Response: Thanks for pointing out this confusion. We have changed the text (lines ##683-685) to state that the design of the experiment allowed us “to evaluate several distinct cellular events contributing to neurogenesis, including NPC proliferation and survival, the rate of differentiation of progenitors into neurons, as well as dendritic arbor elaboration in neurons”. Then, in lines 699-703, we state more clearly that “higher levels of FMRP knockdown affect some of the cellular events contributing to neurogenesis, such as NPC proliferation and neuronal differentiation, whereas lower levels of knockdown affect other cellular events, such as NPC cell death, suggesting that these processes are differentially sensitive to different levels of FMRP.” The comment refers to a separate observation, that knockdown and overexpression of FMRP have similar overall outcomes with respect to neurogenesis, as schematized in Figure 8. We address this comment, along with the comment below, in a new paragraph starting on line 730.
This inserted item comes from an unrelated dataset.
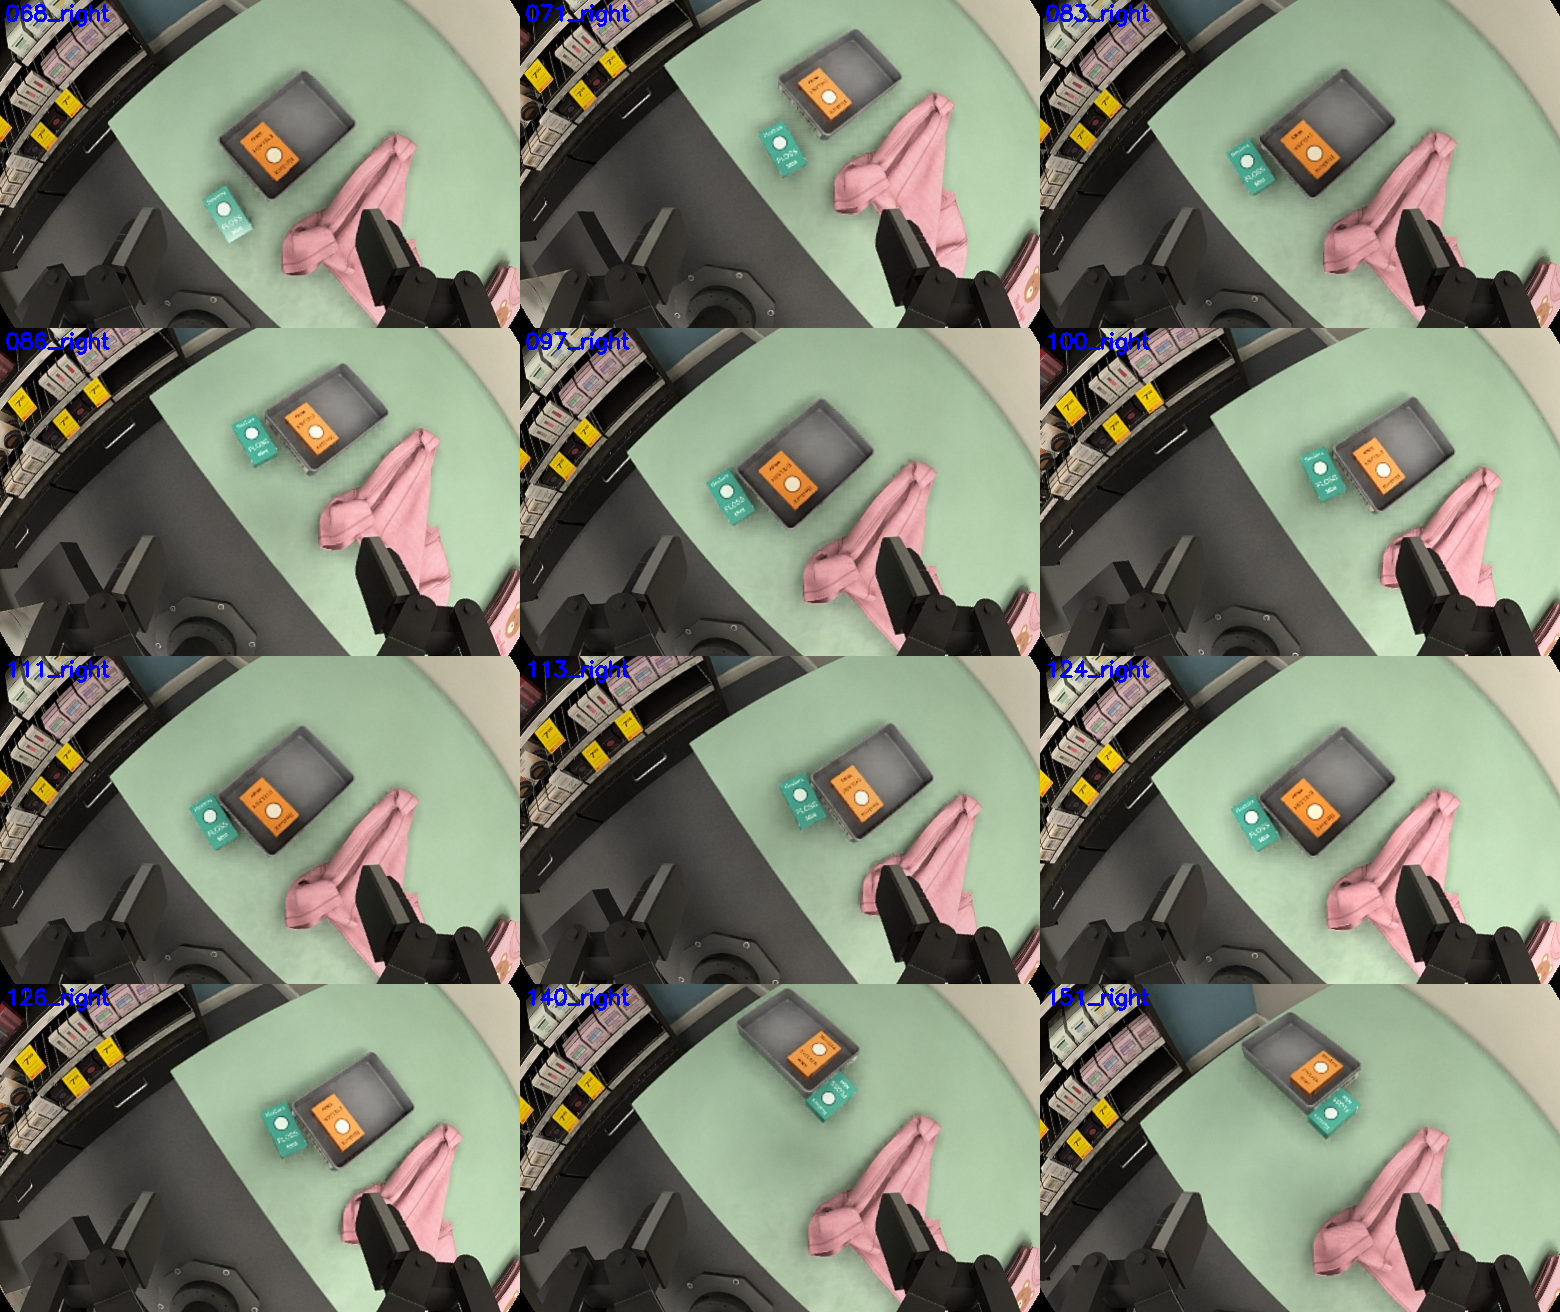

The discussion would benefit from an additional section dealing with the question "why two opposite procedures (decreasing and increasing FMRP level) have the same overall outcomes on NP survival, neuron differentiation and maturation?"
Response: We have added a new paragraph discussing this point, starting on line 730.
Other changes in the text shown in track changes were made to maintain the discussion at 3000 words despite the increased text required to respond to reviewers’ comments.